Someone shifted behind him, winter shoes clunking nervously on the wood floor. Irritably, he turned and froze.
"I...I know you're closed, but I...was hoping I might be able to come in anyway."
There was a roundness to Hinata's face that hinted at an appetite. Inches of her hair that traced her shoulders covered in the sprinkled sugar of fresh snow.
But it was her eyes that were familiar, shattered still like a stained glass window. Broken, but able to let the light through beautifully, even more.
"It's okay if you want me to leave." She broke the silence like coming up for air from a fall in deep water, stepping back hesitatingly as she spoke. "I… I understand.

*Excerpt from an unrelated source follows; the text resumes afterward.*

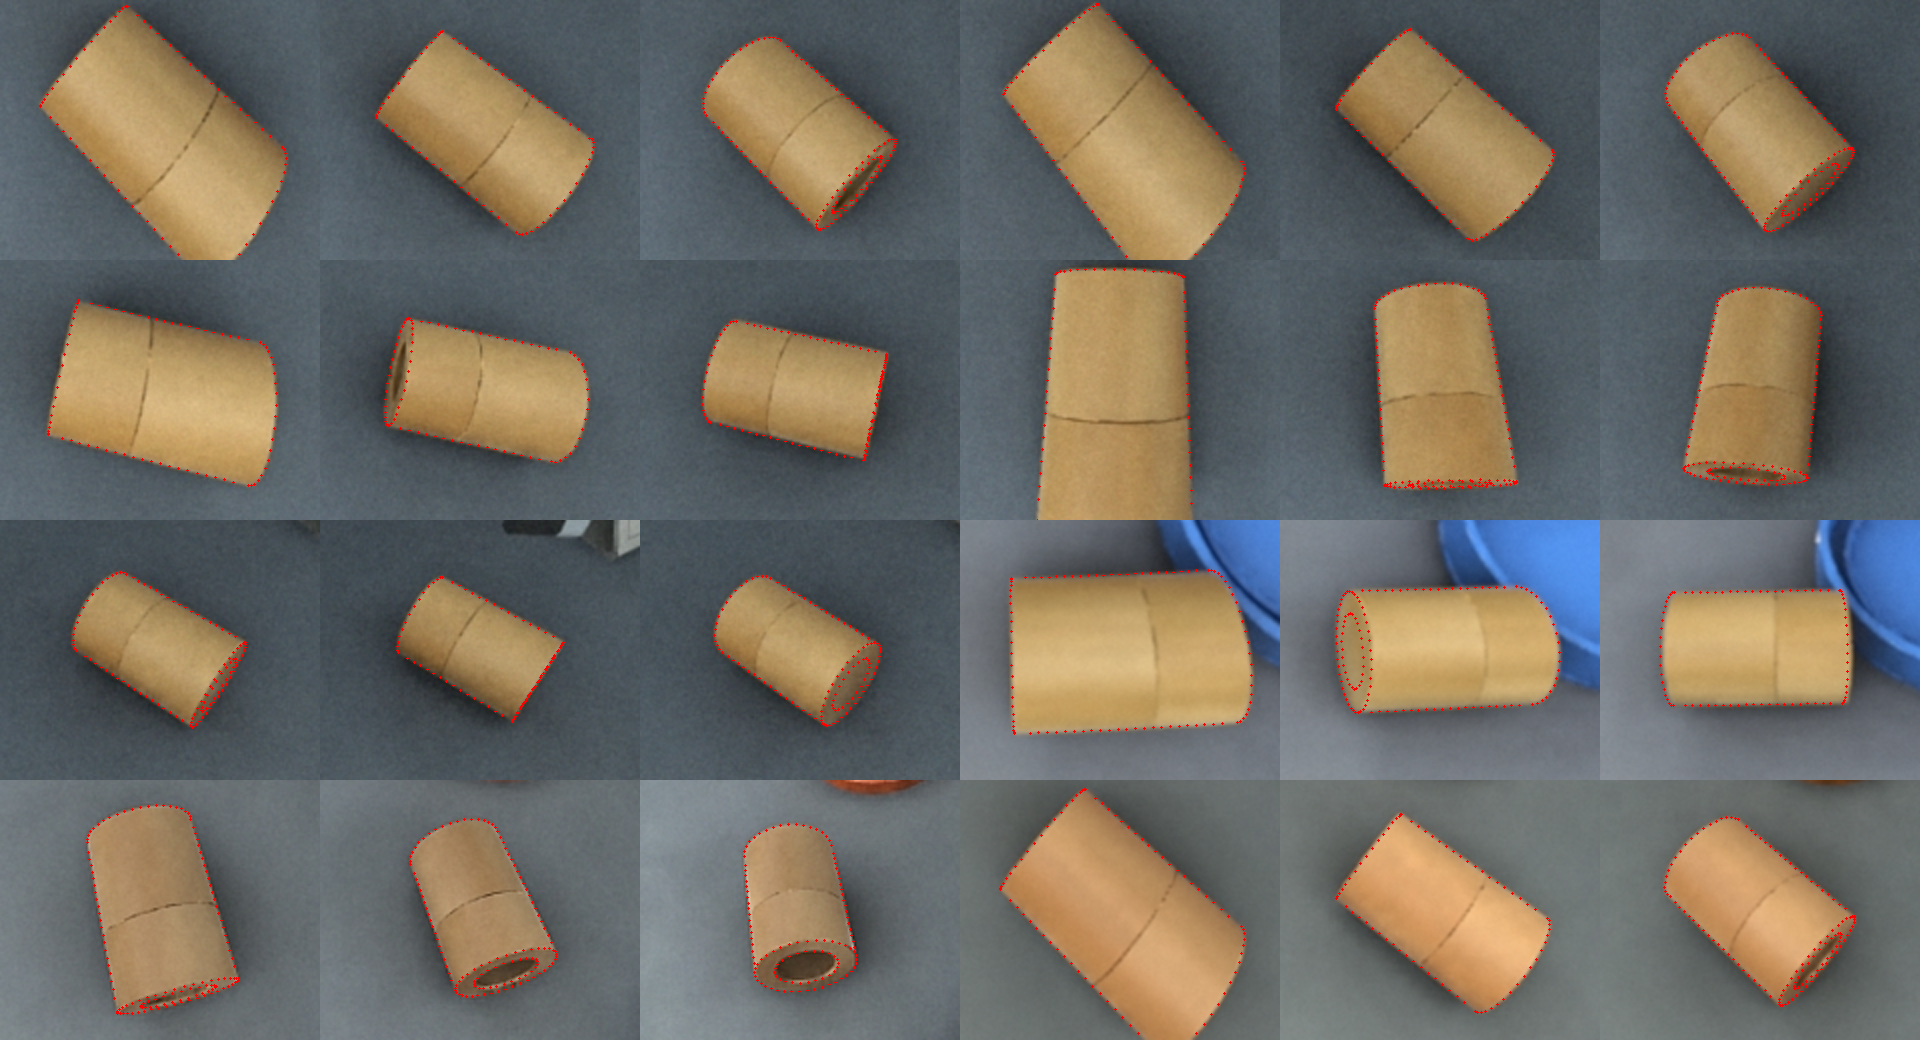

I just… I wanted to.. I wanted to say thank you and I.. I wanted to say I-"
Frozen as he was he could see the swallow passing down her throat, the blood rising to her cheeks, the tears welling in her eyes.
"I wanted to say I'm so sorry and that I… that I miss you and I-"
If there was more he didn't bother hearing it. In his arms she sobbed, surprised despite all she had learned to be enclosed and not closed out.
I miss you, she had said.
Those were not the three words he might have been hoping to hear but they were a start. And there was time anyway.
All he had ever been able to really give her since the start, had been time.